2018 SRF Summer Scholar Profile: Srini Cherukuri

My name’s Srini Cherukuri, and I’m a rising junior at Brown University studying biological physics. Over the last two summers, I worked at the Loyola University Stritch School of Medicine under the mentorship of Dr. Joanna Bakowska. I was responsible for detailing the domains of the protein Spartin and how they could be implicated in the development of Troyer Syndrome. This summer, I spent 10 weeks at the Buck Institute for Research on Aging studying the impact of the Parkinson’s Disease gene LRRK2 in digestive dysfunction. I worked in the lab of Dr. Pejmun Haghighi under the close mentorship of Dr. Edward Liao.

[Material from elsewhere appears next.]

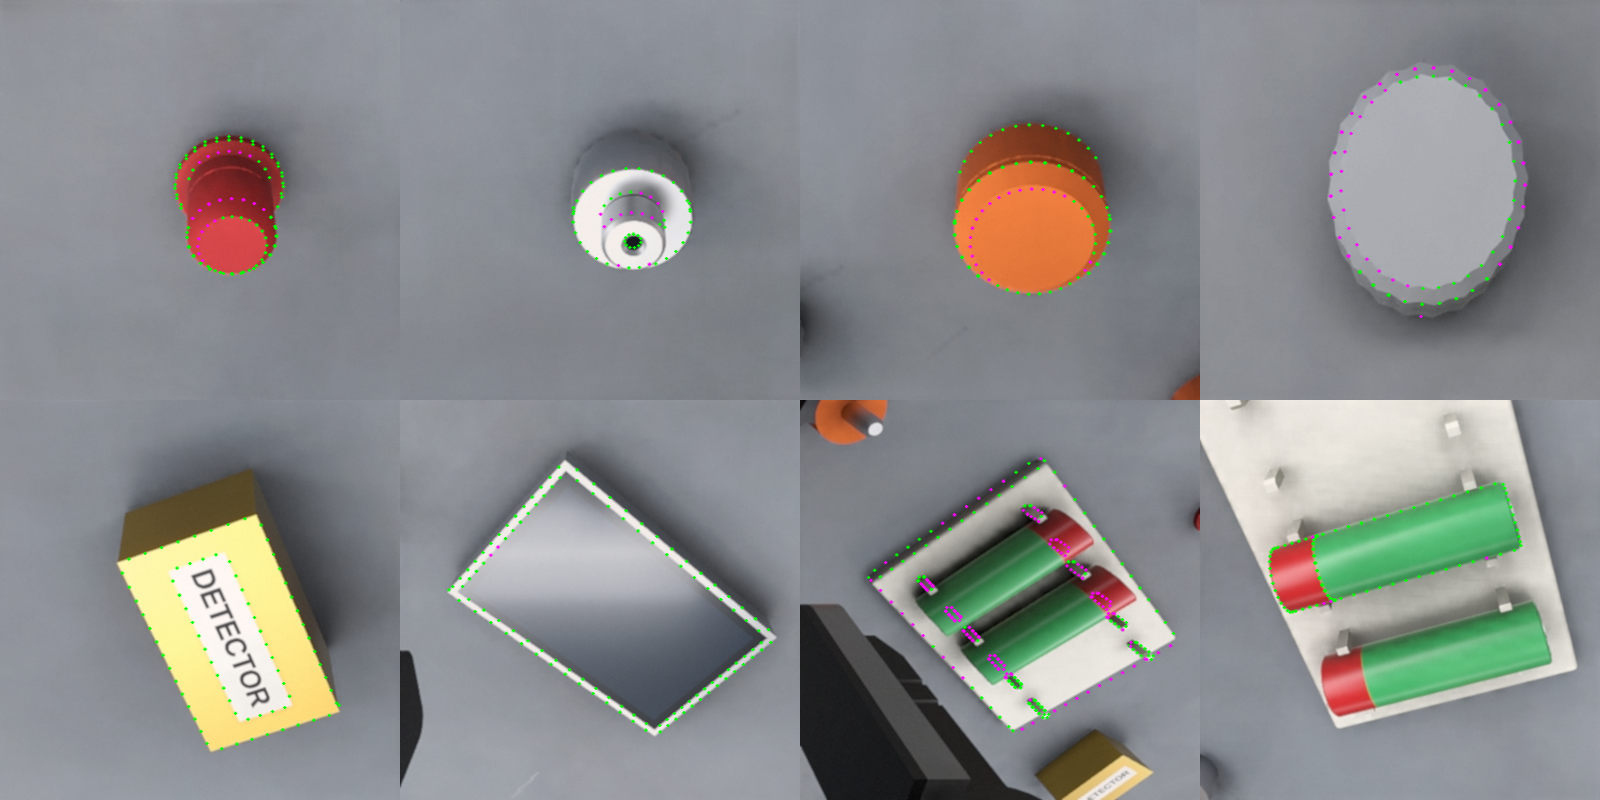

In humans, we have noticed that a strong majority of familial Parkinson’s Disease cases are preceded by gastroinestinal dysfunction. Given this strong genetic trend, our project attempts to implicate the Parkinson’s Disease gene LRRK2 in digestive dysfunction. My project consisted of assessing digestive symptoms in Drosophila with various forms of LRRK2 abnormality. We examined digestive function for both Drosophila with no functional copy of the LRRK2 gene in any cell type and also Drosophila with higher-than-average copies of LRRK2 in certain cell types. Since the Drosophila copy of the LRRK gene is very similar to the human LRRK2 gene, the results of this experiment can hopefully be cross-applied to studying LRRK aberrations in humans.